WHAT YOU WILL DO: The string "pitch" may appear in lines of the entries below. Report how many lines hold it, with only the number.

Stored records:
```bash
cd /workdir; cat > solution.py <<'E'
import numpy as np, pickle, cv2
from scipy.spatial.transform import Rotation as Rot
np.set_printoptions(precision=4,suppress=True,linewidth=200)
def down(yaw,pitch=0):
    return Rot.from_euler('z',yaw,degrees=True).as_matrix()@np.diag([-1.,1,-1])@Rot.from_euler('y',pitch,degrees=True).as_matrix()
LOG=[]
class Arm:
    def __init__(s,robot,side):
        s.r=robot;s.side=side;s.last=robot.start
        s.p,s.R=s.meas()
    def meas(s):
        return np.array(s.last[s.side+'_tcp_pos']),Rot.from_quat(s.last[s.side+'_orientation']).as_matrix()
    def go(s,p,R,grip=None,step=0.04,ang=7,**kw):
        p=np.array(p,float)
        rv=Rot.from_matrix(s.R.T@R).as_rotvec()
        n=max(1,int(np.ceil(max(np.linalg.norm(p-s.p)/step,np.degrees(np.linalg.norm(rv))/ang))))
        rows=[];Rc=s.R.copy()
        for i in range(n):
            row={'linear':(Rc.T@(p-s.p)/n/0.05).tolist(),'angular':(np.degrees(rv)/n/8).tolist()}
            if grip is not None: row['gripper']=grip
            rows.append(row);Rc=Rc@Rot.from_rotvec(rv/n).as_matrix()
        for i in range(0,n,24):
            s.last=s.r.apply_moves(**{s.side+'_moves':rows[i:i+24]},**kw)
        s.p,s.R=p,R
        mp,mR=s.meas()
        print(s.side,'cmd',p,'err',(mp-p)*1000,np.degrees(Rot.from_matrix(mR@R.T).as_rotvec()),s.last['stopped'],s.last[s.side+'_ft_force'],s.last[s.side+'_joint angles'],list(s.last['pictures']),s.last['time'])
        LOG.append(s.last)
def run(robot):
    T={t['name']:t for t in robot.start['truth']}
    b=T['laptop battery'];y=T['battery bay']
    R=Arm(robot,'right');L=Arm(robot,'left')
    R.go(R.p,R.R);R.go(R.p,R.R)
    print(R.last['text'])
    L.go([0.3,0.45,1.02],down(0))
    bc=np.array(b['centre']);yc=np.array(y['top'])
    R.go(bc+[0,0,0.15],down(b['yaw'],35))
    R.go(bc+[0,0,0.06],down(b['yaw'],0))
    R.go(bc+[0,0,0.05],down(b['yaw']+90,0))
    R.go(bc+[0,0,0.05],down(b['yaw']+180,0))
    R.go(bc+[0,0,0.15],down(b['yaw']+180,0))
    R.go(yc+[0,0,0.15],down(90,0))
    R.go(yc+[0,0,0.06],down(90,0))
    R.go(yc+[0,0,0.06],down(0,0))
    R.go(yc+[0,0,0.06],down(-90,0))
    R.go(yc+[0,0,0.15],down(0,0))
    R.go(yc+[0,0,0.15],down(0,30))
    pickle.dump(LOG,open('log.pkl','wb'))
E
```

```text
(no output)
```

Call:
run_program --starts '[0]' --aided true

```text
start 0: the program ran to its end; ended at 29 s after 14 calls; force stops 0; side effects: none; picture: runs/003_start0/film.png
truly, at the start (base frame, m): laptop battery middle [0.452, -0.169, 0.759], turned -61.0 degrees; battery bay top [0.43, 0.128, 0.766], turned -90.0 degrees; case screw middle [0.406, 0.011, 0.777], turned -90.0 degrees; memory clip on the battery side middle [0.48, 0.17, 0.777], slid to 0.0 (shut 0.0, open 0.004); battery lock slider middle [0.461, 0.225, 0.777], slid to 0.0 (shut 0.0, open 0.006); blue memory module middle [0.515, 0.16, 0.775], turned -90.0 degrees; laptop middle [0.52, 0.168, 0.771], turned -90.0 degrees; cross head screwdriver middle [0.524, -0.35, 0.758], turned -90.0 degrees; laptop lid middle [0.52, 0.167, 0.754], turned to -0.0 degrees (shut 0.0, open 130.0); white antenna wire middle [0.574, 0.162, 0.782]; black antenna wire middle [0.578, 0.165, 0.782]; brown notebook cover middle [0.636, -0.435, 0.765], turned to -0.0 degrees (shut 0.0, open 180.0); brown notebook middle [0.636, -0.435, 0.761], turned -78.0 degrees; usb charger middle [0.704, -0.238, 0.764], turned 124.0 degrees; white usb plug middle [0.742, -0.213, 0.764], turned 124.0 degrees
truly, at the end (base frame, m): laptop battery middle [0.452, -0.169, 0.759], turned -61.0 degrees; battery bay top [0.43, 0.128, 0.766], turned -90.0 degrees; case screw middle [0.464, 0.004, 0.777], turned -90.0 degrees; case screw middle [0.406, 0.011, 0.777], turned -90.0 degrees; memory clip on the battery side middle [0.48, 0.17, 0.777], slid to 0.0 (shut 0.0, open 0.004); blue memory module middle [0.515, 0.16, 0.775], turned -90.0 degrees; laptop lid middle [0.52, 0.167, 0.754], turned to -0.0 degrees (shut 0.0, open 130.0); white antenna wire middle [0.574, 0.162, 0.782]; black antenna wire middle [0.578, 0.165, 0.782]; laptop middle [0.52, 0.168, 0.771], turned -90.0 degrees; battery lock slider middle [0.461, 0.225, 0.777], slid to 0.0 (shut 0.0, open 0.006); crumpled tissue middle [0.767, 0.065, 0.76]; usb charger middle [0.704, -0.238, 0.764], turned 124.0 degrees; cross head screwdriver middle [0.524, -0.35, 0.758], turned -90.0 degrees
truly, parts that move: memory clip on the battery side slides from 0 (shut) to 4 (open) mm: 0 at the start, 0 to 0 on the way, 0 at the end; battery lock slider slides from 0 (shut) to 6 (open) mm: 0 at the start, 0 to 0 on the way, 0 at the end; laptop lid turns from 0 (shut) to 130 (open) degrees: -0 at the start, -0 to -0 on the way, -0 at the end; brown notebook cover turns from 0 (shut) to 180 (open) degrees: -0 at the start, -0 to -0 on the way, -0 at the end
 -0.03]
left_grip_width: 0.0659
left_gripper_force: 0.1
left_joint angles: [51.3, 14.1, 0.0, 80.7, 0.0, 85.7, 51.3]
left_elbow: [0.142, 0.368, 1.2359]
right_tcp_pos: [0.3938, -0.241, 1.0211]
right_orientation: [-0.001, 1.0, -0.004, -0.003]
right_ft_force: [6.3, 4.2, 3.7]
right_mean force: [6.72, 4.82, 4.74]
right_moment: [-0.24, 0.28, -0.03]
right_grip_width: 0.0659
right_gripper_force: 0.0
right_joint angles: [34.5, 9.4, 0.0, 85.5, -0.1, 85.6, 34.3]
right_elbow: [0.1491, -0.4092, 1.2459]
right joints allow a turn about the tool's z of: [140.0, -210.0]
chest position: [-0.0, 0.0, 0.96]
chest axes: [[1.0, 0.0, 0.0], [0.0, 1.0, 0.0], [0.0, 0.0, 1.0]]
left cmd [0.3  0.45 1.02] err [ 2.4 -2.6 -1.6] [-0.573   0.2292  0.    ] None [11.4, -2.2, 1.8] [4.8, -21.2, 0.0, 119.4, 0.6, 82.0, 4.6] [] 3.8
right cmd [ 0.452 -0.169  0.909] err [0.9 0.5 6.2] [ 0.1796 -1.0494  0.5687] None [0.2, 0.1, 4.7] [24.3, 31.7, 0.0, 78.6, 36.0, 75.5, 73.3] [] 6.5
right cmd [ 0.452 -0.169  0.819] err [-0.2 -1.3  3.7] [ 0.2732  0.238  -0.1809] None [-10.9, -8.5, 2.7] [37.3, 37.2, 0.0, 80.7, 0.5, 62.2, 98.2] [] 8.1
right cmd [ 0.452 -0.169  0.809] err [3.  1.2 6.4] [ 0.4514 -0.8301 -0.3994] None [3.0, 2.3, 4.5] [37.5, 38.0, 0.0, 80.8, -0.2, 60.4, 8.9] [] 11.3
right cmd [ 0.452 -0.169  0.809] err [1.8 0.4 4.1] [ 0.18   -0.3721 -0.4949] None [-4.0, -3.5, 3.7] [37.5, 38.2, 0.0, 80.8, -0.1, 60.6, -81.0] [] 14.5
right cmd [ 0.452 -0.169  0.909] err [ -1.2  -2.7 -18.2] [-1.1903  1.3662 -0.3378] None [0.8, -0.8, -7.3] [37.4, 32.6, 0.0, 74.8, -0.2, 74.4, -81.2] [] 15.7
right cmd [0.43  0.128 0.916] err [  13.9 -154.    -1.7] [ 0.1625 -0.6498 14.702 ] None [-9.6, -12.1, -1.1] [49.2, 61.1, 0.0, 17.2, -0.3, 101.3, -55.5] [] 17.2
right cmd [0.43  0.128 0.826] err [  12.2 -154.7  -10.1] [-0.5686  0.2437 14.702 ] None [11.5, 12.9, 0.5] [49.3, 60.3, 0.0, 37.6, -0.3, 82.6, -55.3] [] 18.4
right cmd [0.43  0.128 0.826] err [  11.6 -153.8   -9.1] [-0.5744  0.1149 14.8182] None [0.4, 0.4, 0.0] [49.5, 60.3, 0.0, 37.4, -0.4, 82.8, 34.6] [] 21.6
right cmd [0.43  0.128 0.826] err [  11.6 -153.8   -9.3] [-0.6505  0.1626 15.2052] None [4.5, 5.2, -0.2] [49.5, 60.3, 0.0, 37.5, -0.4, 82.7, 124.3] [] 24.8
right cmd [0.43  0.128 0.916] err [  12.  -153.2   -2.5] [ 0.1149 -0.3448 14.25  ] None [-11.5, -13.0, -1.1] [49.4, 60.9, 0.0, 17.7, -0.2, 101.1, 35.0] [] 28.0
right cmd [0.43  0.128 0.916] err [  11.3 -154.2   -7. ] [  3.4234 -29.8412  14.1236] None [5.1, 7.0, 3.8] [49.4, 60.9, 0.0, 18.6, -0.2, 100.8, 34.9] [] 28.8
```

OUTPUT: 2